By Casey Harper(The Center Square)
A report from Iowa State University shows that rural Americans are feeling the pain of inflation more than the rest of the country.
“Rural households are more vulnerable to inflation,” the report said. “In 2020, rural household post‐tax incomes stood at $58,012. About 82% of rural incomes went towards expenses, leaving $10,661 in discretionary income for savings and unanticipated expenses. However, by 2022 expenses rose by 18.5% overall. Earnings were not able to keep pace with inflation, rising by only 6.1%. The net effect cut rural discretionary incomes by –49.1% between June 2020 and June 2022, reducing the cushion to only $5,426. Expenses now consume 91% of rural take‐home pay.”

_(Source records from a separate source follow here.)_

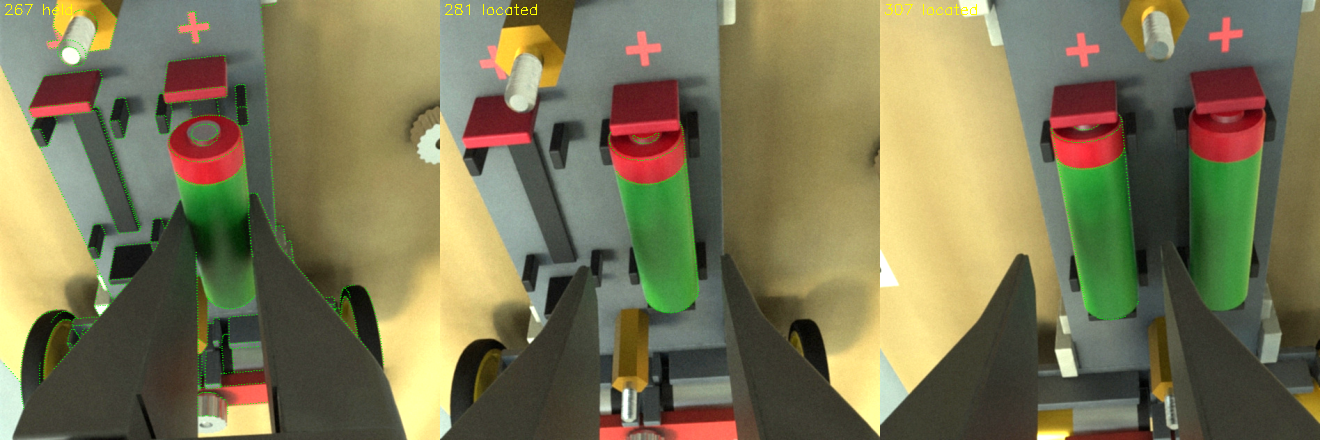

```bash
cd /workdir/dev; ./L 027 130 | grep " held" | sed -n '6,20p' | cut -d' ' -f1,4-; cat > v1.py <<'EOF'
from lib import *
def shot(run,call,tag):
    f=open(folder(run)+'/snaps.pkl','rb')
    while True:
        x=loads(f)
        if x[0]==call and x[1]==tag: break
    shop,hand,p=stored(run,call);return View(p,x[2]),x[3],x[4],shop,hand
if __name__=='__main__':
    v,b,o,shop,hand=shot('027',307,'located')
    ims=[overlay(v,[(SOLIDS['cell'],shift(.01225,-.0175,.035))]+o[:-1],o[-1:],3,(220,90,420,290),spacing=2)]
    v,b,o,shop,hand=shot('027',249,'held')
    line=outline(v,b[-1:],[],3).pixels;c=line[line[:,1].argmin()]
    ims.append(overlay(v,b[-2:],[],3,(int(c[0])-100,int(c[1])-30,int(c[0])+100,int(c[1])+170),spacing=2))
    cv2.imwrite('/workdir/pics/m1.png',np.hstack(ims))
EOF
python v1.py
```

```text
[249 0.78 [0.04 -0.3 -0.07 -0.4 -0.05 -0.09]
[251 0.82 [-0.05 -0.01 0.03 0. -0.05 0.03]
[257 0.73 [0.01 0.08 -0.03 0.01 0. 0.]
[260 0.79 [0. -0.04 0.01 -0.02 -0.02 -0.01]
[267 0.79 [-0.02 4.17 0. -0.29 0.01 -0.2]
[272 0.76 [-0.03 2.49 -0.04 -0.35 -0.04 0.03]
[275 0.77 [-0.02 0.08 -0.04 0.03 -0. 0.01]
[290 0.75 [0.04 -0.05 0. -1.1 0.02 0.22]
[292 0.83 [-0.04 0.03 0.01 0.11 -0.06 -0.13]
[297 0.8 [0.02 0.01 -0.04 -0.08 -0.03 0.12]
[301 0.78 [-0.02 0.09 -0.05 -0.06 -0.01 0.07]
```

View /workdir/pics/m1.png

Meanwhile, those living in cities saw less of a spike in prices than other Americans.
“Urban households were less affected by inflation, having higher post‐tax incomes ($76,411) and more discretionary incomes ($16,414) in 2020,” the report said. “Over the past two years, expenses rose more slowly at 14.5%, while earnings for urban workers rose by 8.6% This cut discretionary income by only –13.1%, leaving a sizable cushion of $14,270.”
At the same time, rural wages have taken a hit.
“Rural discretionary incomes dropped by –8.7% in 2021, but by 2022 rampant inflation cut this income cushion by –40.4%,” the report said. “By contrast, urban families actually saw discretionary incomes rise by 1% in 2021, but they fell by –13.9% the following year.”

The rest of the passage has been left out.